И вот теперь тётя Клара вернулась. Наверное около месяца она пробегала по всяким инстанциям, а потом как-то за обедом решительно сказала: “Завтра иду в зоопарк. Попытаюсь вернуть Карлушу”. Карл был большим красивым попугаем, которого тётя Клара привезла с войны. Появился он у неё году в сорок четвёртом. Тётя Клара забрала полумёртвого попугая у солдат госпитального взвода, которые нашли его голодного в оставленном немцами блиндаже. Солдаты кормили заморскую птицу заокеанской тушёнкой, от которой непривычный к свинине попугай начал болеть. Может быть, в нём текла еврейская кровь? Во всяком случае, нос у него был явно семитский. Хорошо, что догадались снести его к госпитальному терапевту – нашей Кларе.

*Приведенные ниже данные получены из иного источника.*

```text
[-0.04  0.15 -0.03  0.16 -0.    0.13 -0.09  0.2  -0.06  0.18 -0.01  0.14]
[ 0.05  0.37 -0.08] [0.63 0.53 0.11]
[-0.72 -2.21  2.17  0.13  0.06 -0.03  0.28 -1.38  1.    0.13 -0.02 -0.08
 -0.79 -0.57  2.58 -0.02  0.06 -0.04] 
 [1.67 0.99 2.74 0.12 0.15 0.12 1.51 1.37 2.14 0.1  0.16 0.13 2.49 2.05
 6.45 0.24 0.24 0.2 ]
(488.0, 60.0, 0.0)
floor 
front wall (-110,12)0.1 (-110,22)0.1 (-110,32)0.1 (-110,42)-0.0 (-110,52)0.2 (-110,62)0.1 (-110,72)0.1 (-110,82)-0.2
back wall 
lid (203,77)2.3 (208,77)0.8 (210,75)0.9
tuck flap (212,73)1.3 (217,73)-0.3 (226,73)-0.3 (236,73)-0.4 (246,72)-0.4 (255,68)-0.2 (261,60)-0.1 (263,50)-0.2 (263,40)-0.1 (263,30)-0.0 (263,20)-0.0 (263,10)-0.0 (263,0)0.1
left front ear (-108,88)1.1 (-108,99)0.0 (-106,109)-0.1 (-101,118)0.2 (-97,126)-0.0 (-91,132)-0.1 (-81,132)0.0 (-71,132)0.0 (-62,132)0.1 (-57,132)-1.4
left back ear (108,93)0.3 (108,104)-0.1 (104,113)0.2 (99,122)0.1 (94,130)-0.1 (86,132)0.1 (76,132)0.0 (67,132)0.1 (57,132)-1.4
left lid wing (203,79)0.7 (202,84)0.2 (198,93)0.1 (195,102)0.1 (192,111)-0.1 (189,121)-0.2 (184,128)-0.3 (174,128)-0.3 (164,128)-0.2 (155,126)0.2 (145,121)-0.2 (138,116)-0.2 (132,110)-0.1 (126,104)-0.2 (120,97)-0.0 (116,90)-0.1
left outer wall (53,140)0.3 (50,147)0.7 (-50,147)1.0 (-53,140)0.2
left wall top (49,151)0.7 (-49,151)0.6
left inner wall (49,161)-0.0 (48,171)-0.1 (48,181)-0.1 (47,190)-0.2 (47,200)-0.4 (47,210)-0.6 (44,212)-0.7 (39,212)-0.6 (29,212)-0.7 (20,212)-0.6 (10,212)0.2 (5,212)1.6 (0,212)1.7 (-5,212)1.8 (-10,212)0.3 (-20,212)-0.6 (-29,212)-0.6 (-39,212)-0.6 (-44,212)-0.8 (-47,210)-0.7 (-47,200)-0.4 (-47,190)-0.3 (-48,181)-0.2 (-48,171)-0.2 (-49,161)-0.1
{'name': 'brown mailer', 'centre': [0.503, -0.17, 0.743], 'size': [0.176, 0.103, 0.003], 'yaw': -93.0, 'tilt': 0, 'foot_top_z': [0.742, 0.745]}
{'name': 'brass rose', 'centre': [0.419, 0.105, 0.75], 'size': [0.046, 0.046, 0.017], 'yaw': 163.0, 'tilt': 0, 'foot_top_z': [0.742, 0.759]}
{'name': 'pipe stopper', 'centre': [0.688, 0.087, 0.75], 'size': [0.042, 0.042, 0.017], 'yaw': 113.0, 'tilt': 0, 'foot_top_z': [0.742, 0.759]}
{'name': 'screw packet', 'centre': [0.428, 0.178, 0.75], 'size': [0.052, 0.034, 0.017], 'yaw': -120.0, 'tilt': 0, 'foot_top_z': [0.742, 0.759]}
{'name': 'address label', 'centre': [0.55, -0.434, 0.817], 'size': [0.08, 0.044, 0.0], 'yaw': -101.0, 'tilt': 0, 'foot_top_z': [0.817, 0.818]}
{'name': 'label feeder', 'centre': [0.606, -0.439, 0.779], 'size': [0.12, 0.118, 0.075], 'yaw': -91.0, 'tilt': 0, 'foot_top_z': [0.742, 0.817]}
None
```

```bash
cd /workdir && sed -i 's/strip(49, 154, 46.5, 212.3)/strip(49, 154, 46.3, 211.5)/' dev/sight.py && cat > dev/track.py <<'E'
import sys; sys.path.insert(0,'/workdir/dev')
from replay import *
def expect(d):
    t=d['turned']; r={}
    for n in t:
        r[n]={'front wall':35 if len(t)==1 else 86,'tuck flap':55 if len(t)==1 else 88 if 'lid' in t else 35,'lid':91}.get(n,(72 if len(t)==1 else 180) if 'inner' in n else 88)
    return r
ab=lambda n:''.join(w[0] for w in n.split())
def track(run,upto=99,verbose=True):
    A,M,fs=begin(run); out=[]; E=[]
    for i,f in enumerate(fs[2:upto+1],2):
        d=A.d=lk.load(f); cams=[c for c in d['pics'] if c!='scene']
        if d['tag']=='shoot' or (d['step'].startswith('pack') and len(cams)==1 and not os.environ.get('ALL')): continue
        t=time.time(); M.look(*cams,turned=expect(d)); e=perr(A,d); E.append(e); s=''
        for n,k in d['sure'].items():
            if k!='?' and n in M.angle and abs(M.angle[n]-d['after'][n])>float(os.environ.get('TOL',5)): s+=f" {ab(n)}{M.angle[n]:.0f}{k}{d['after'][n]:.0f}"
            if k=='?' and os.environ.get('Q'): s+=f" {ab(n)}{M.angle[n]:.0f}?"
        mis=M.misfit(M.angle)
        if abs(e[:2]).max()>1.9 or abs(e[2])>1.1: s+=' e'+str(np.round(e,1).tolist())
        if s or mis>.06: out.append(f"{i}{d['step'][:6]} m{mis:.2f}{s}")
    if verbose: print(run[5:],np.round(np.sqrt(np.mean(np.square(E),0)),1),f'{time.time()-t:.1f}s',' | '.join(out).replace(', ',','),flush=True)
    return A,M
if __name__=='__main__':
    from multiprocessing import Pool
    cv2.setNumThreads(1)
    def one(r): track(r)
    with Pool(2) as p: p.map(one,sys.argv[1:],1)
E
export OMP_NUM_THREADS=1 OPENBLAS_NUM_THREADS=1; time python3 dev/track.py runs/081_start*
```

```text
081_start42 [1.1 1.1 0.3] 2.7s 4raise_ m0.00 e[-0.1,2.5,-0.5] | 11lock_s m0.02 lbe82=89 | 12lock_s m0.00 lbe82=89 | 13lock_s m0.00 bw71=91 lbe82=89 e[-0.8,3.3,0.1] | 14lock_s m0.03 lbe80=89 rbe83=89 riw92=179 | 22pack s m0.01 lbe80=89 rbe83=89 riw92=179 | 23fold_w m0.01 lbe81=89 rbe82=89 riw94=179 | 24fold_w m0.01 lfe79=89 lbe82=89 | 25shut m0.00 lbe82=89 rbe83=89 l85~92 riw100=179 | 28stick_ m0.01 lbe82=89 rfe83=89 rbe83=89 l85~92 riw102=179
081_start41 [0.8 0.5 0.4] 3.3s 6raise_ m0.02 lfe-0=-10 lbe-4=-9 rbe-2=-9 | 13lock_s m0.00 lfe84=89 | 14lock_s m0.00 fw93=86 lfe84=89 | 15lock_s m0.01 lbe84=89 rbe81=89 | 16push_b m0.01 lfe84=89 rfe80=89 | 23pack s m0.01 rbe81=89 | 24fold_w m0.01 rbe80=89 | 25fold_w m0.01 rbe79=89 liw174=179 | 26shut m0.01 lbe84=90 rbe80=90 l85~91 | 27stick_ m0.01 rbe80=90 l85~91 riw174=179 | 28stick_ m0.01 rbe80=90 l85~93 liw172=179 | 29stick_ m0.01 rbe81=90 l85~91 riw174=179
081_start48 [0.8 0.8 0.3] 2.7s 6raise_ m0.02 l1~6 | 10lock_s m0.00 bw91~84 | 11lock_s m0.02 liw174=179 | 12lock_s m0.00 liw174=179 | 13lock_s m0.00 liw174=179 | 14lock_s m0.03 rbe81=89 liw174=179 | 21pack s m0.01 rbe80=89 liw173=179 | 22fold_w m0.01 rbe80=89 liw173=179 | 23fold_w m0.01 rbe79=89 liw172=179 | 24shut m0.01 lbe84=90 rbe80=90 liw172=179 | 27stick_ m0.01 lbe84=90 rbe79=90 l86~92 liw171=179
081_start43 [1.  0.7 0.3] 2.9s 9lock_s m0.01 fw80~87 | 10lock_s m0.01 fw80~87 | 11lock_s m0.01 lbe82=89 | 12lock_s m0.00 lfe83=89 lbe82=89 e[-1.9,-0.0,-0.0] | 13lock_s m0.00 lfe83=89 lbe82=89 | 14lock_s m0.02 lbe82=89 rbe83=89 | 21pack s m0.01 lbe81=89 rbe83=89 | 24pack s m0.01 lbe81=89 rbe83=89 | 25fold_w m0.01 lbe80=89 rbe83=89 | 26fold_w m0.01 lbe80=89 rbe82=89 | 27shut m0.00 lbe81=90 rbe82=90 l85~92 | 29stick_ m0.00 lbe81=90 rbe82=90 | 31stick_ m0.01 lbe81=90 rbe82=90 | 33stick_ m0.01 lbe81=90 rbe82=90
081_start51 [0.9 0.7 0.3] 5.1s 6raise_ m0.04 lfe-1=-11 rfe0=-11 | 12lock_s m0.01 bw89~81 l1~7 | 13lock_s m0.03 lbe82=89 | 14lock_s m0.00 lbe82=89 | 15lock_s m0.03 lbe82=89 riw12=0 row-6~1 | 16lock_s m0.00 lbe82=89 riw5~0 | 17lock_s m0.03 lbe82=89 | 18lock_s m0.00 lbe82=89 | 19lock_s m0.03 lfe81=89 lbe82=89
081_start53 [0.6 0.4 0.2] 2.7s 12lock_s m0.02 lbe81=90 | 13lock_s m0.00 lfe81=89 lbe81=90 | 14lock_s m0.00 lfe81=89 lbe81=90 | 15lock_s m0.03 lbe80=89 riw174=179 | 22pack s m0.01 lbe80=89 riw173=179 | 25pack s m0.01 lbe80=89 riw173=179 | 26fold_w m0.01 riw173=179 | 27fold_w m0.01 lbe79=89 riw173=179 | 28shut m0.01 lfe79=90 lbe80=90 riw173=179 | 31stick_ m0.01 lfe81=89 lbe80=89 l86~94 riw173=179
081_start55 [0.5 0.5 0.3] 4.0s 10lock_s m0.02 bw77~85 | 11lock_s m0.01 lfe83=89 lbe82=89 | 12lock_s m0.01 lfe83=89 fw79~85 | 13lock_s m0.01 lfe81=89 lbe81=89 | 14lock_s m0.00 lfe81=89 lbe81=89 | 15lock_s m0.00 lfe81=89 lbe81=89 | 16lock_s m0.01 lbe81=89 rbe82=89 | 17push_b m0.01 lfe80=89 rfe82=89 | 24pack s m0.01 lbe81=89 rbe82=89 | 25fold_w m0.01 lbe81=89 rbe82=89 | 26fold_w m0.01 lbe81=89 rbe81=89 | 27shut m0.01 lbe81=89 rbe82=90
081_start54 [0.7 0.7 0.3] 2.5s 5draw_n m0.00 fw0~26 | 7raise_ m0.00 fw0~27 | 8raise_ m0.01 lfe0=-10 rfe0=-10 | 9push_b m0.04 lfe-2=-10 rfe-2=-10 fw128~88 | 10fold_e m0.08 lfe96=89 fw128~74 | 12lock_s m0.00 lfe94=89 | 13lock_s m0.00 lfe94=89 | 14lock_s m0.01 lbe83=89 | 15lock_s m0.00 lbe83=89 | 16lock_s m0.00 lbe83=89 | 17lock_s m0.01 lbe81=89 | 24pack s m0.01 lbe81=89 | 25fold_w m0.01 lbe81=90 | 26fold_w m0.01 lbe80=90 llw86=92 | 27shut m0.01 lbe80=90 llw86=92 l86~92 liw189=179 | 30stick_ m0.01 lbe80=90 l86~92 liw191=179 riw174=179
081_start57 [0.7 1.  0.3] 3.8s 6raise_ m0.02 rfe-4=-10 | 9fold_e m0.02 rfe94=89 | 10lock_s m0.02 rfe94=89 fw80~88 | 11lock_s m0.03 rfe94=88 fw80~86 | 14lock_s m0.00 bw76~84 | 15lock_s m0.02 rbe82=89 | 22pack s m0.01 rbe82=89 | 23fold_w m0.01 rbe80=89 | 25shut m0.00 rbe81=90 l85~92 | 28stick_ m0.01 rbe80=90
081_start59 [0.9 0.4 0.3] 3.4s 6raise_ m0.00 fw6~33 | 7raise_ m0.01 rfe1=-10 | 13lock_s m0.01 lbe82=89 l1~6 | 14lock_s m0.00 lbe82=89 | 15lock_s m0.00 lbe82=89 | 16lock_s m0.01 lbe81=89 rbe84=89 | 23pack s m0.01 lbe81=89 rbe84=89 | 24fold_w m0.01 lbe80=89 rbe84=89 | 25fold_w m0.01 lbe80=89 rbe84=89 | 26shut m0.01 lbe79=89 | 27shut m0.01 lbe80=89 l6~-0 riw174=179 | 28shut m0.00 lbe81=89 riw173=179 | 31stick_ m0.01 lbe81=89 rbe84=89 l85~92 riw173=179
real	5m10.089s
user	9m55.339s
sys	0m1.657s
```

Я впервые увидел Карла щеголеватым красавцем в ярко-зелёном фраке. Он сидел в огромной латунной клетке и тщательно чистил свои блестящие пёрышки.
Как-то на майские праздники у тёти собралось несколько коллег. Один из подвыпивших гостей просунул в клетку ложку с водкой. Карл, которого прежний хозяин-офицер, вероятно, приучал к спиртному, быстро и как-то боком подошёл к ложке и начал пить. Гости были довольны и, конечно, захотели повторить угощение, но тётя категорически запретила. И вдруг всегда молчавший попугай закричал: “Хайль Гитлер! Хайль Гитлер! Зиг хайль!” Бедная тётя Клара! Она вынесла клетку в чулан, но и оттуда на всю квартиру разносился хриплый крик пьяного попугая: “Зиг хайль!”
А через пару дней за тётей пришли. На допросе следователь обвинил её … в сионистской пропаганде. Наверное, время было такое – шла борьба с космополитизмом. Единственно, в чём тёте Кларе удалось убедить следователя, так это в том, что попугай без корма и воды сдохнет, и поэтому ценную птицу надо сдать в зоопарк.
И вот теперь тётя собралась забирать Карла. Не знаю, что она говорила, какие доводы приводила, но вскоре к нашему дому подъехала “Победа”, и сам директор зоопарка занёс в комнату ту самую латунную клетку, в которой сидел виновник тётиных бед – красавец Карл.
Много лет прошло с той поры. Давно нет на свете моих родителей. Мы с женой и детьми живём в Германии. Конечно же, с нами приехала старенькая тётя со своим любимцем. Получили они квартиру в сеньёренхаузе. Фрак Карла со временем потускнел, но он по-прежнему бодр. Тётя Клара шутит, что Карл возвратился на родину как поздний переселенец и её с собой прихватил.
Жизнью в Германии тётя Клара довольна, она активист местной еврейской общины. Недавно прочитала лекцию по истории сионизма. Так что прав был следователь КГБ.
ЙОСЯ
В чем я перед тобой провинился, Йося? Почему из множества лиц, живущих в моей памяти, так часто всплывает твое лицо? Может быть, я виноват перед тобой в том, что родился здоровым, создал семью, жил нормально, то есть как все?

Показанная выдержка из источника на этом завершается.